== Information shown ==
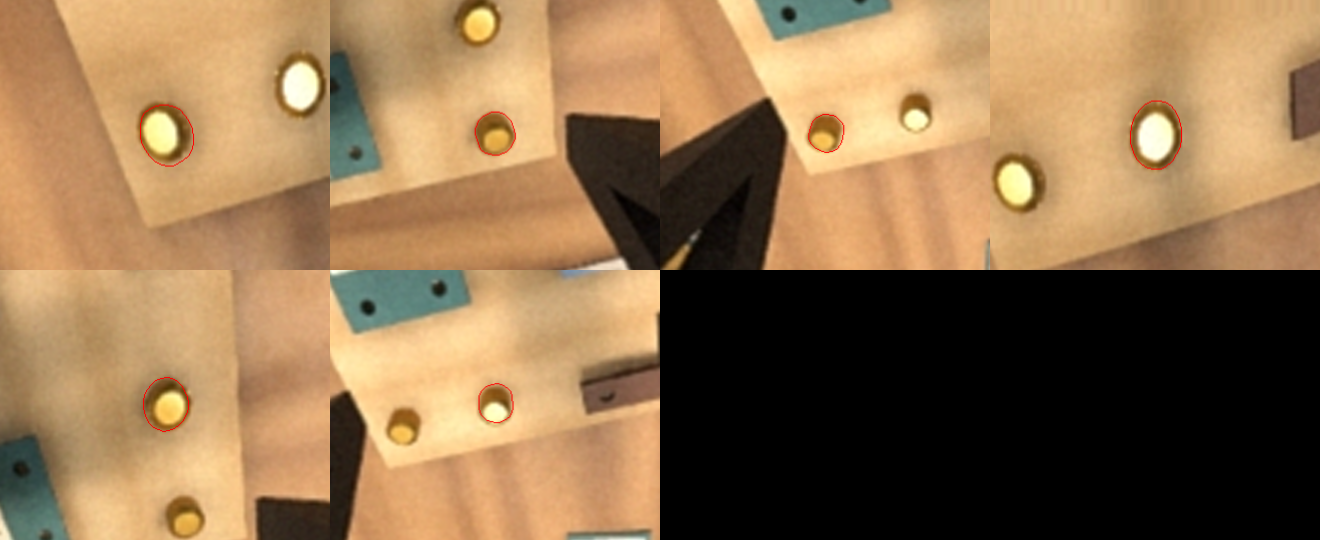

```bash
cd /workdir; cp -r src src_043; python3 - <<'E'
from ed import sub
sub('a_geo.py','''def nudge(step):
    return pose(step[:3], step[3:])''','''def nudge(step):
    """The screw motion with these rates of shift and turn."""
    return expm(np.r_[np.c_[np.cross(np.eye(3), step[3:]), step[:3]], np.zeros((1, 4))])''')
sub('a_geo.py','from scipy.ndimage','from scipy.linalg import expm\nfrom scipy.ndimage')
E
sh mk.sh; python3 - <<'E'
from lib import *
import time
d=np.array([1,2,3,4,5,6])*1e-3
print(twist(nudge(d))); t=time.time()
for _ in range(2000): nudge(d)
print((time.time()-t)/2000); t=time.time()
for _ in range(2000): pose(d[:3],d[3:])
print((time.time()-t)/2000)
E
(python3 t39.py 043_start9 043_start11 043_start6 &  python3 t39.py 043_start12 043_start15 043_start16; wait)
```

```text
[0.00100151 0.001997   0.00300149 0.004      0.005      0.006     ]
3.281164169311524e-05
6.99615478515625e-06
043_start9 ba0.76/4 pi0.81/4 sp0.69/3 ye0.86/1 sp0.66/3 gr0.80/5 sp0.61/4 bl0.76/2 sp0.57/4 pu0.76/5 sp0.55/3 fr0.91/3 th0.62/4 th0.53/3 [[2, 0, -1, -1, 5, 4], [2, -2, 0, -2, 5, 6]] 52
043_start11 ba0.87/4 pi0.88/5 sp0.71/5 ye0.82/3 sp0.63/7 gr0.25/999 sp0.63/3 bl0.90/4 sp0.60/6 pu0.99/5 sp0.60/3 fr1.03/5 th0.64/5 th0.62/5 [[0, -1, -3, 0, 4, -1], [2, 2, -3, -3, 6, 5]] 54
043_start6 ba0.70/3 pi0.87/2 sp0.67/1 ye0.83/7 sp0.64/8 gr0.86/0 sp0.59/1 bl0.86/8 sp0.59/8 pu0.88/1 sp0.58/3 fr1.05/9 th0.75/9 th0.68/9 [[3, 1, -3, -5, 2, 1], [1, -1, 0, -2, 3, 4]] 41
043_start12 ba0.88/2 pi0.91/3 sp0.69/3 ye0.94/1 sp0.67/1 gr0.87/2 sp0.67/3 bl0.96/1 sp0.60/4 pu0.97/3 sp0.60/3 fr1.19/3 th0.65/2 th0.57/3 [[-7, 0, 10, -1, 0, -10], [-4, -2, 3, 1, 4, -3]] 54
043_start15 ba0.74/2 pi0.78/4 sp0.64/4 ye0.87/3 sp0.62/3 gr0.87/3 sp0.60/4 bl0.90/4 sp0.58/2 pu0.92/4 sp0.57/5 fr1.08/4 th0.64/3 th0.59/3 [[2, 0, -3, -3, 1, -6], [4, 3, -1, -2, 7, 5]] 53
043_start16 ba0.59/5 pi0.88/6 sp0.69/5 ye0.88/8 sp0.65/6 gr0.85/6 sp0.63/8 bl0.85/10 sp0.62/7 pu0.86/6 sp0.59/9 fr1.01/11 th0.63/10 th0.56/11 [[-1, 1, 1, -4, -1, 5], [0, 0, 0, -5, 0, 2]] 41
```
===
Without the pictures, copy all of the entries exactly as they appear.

```bash
cd /workdir; cp -r src src_043; python3 - <<'E'
from ed import sub
sub('a_geo.py','''def nudge(step):
    return pose(step[:3], step[3:])''','''def nudge(step):
    """The screw motion with these rates of shift and turn."""
    return expm(np.r_[np.c_[np.cross(np.eye(3), step[3:]), step[:3]], np.zeros((1, 4))])''')
sub('a_geo.py','from scipy.ndimage','from scipy.linalg import expm\nfrom scipy.ndimage')
E
sh mk.sh; python3 - <<'E'
from lib import *
import time
d=np.array([1,2,3,4,5,6])*1e-3
print(twist(nudge(d))); t=time.time()
for _ in range(2000): nudge(d)
print((time.time()-t)/2000); t=time.time()
for _ in range(2000): pose(d[:3],d[3:])
print((time.time()-t)/2000)
E
(python3 t39.py 043_start9 043_start11 043_start6 &  python3 t39.py 043_start12 043_start15 043_start16; wait)
```

```text
[0.00100151 0.001997   0.00300149 0.004      0.005      0.006     ]
3.281164169311524e-05
6.99615478515625e-06
043_start9 ba0.76/4 pi0.81/4 sp0.69/3 ye0.86/1 sp0.66/3 gr0.80/5 sp0.61/4 bl0.76/2 sp0.57/4 pu0.76/5 sp0.55/3 fr0.91/3 th0.62/4 th0.53/3 [[2, 0, -1, -1, 5, 4], [2, -2, 0, -2, 5, 6]] 52
043_start11 ba0.87/4 pi0.88/5 sp0.71/5 ye0.82/3 sp0.63/7 gr0.25/999 sp0.63/3 bl0.90/4 sp0.60/6 pu0.99/5 sp0.60/3 fr1.03/5 th0.64/5 th0.62/5 [[0, -1, -3, 0, 4, -1], [2, 2, -3, -3, 6, 5]] 54
043_start6 ba0.70/3 pi0.87/2 sp0.67/1 ye0.83/7 sp0.64/8 gr0.86/0 sp0.59/1 bl0.86/8 sp0.59/8 pu0.88/1 sp0.58/3 fr1.05/9 th0.75/9 th0.68/9 [[3, 1, -3, -5, 2, 1], [1, -1, 0, -2, 3, 4]] 41
043_start12 ba0.88/2 pi0.91/3 sp0.69/3 ye0.94/1 sp0.67/1 gr0.87/2 sp0.67/3 bl0.96/1 sp0.60/4 pu0.97/3 sp0.60/3 fr1.19/3 th0.65/2 th0.57/3 [[-7, 0, 10, -1, 0, -10], [-4, -2, 3, 1, 4, -3]] 54
043_start15 ba0.74/2 pi0.78/4 sp0.64/4 ye0.87/3 sp0.62/3 gr0.87/3 sp0.60/4 bl0.90/4 sp0.58/2 pu0.92/4 sp0.57/5 fr1.08/4 th0.64/3 th0.59/3 [[2, 0, -3, -3, 1, -6], [4, 3, -1, -2, 7, 5]] 53
043_start16 ba0.59/5 pi0.88/6 sp0.69/5 ye0.88/8 sp0.65/6 gr0.85/6 sp0.63/8 bl0.85/10 sp0.62/7 pu0.86/6 sp0.59/9 fr1.01/11 th0.63/10 th0.56/11 [[-1, 1, 1, -4, -1, 5], [0, 0, 0, -5, 0, 2]] 41
```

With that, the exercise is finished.